I just saw the latest Peter Popoff Miracle Spring Water commercial. He finally found a way around the FDA. and FTC. He says the Miracle Spring Water will help you with Miracle Health and Miracle Power.

ETA
I just went to his website

[insert angry invective here]
Offer to buy every last blessed bottle, packet and item he has. Say they can be shipped receiver-pays. Give him the address but not the name of a local refuse/recycling centre. If anything does get sent, the receivers certainly won't pay and it won't be taken back by the shippers. So it will get dumped at his expense.
 
Today I got a piece of mail addresses to the new person from Peter Popoff and my curiosity overcame my sense of right and wrong. Upon reading the mail I realized that the devil made me do it. And I'm fairly certain Peter Popoff is the devil.

I'm predicting you're going straight to the Polunsky Unit unless you send me $200.

:boxedin:
 
Offer to buy every last blessed bottle, packet and item he has. Say they can be shipped receiver-pays. Give him the address but not the name of a local refuse/recycling centre. If anything does get sent, the receivers certainly won't pay and it won't be taken back by the shippers. So it will get dumped at his expense.

I suspect someone who has spent his whole life peddling BS is not going to fall for something like that.
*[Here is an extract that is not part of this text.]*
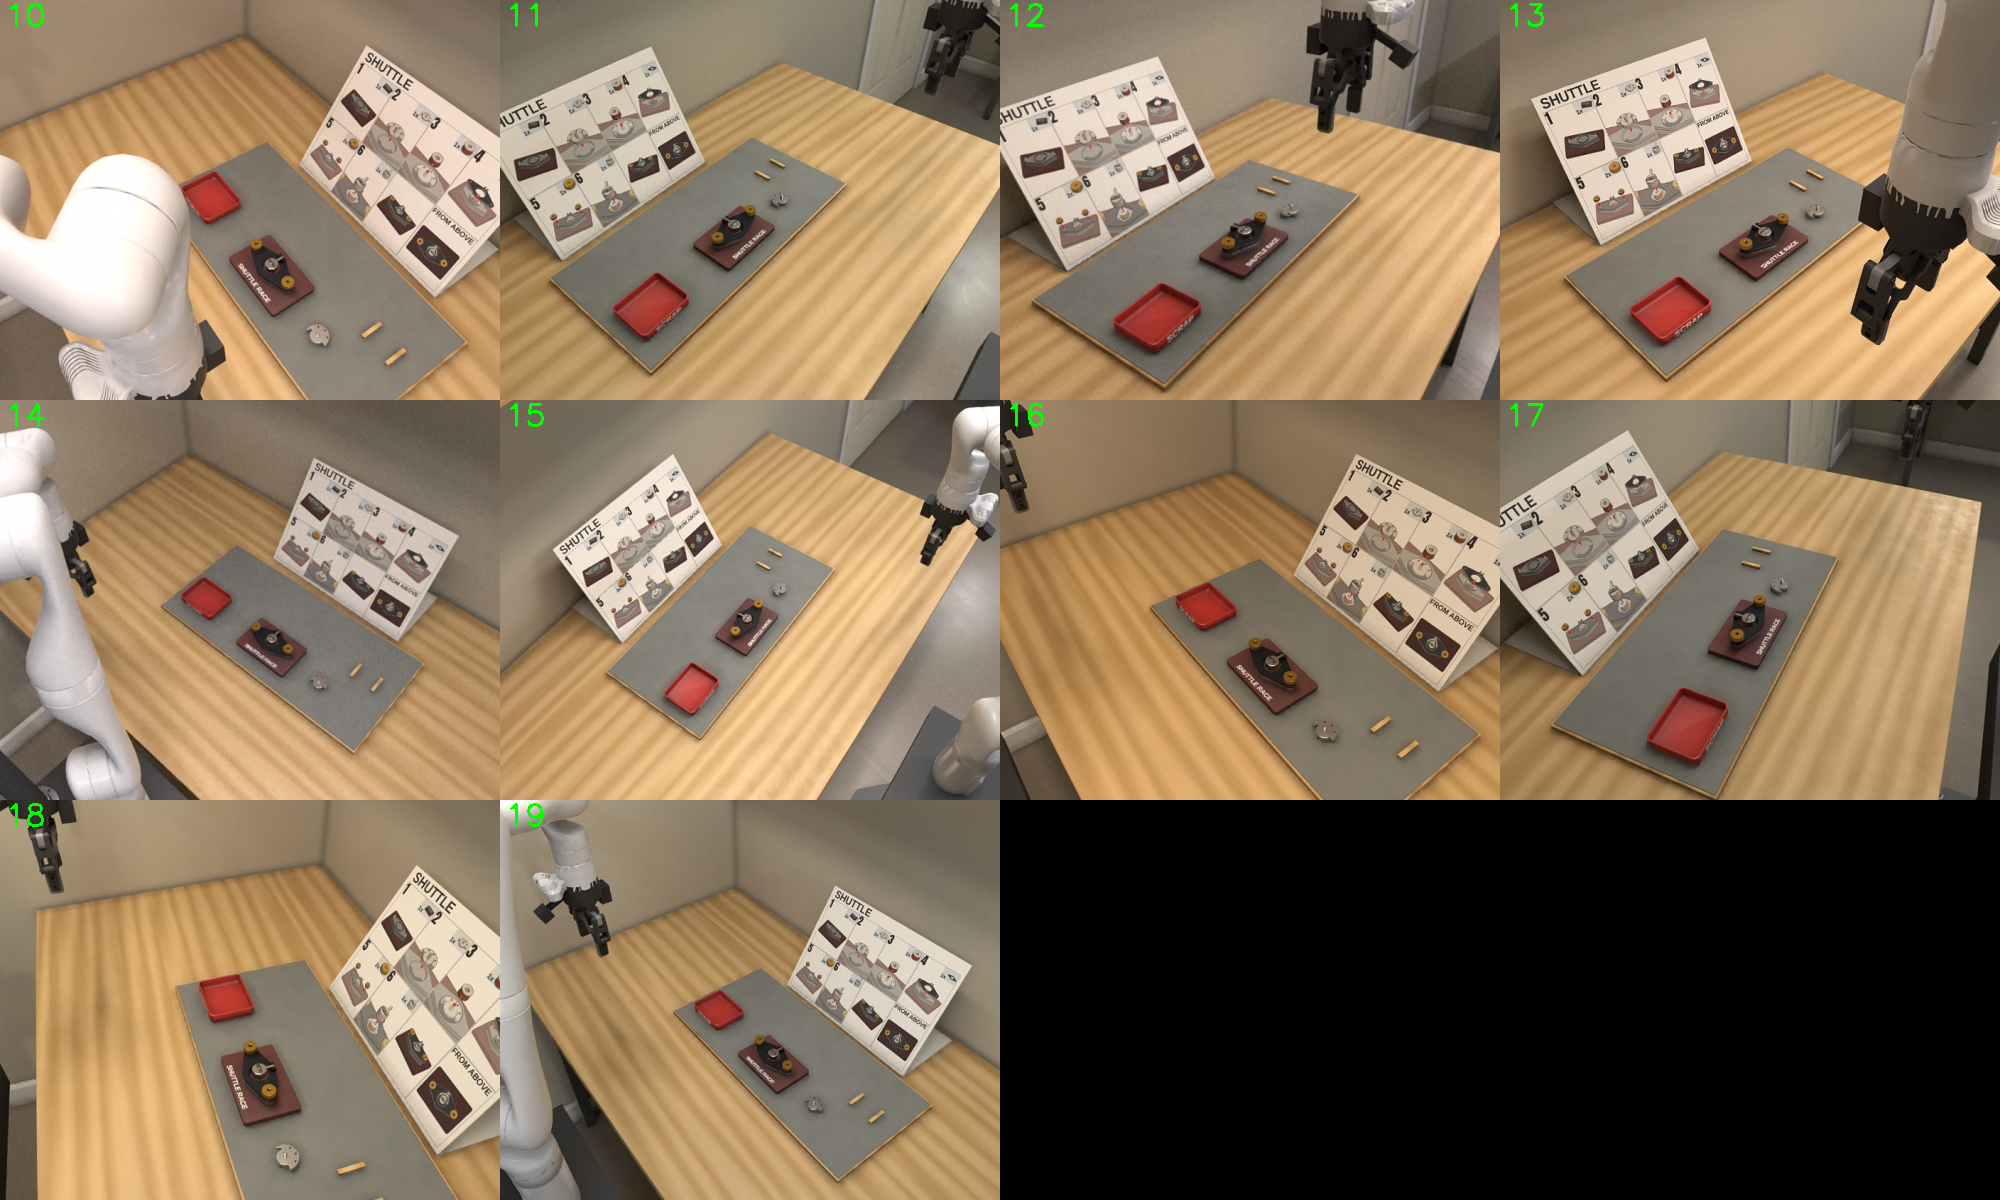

And even if he did, he is selling tiny packets of water. If his entire inventory were stolen, then in a couple of days he would be back up to full steam. Furthermore, I suspect that even if you did get him to send out his entire inventory, he would go on TV, claim that the fruits of his labor were stolen, and then, Because of his followers' sympathy, his average daily take would increase for a period of time.

Plus it is hard to overestimate his followers' willingness to believe. You could provide a video recording of Popoff admitting that it is all a racket, and there would still be people willing to send him money. Once you get someone to believe in miracles, it is very, very hard to get them to not believe in miracles.

From my perspective, the only people lower than the Popoffs of the world are those that pretend to talk to dead people in order to fleece grieving parents and spouses.
 
Once you get someone to believe in miracles, it is very, very hard to get them to not believe in miracles.

This is so true. I have a delusional family member and it is so hard to talk to other people about their delusions. "But can't you just show them?" No, there is nothing you can do to un-delude someone who has wrapped their very being about their delusion.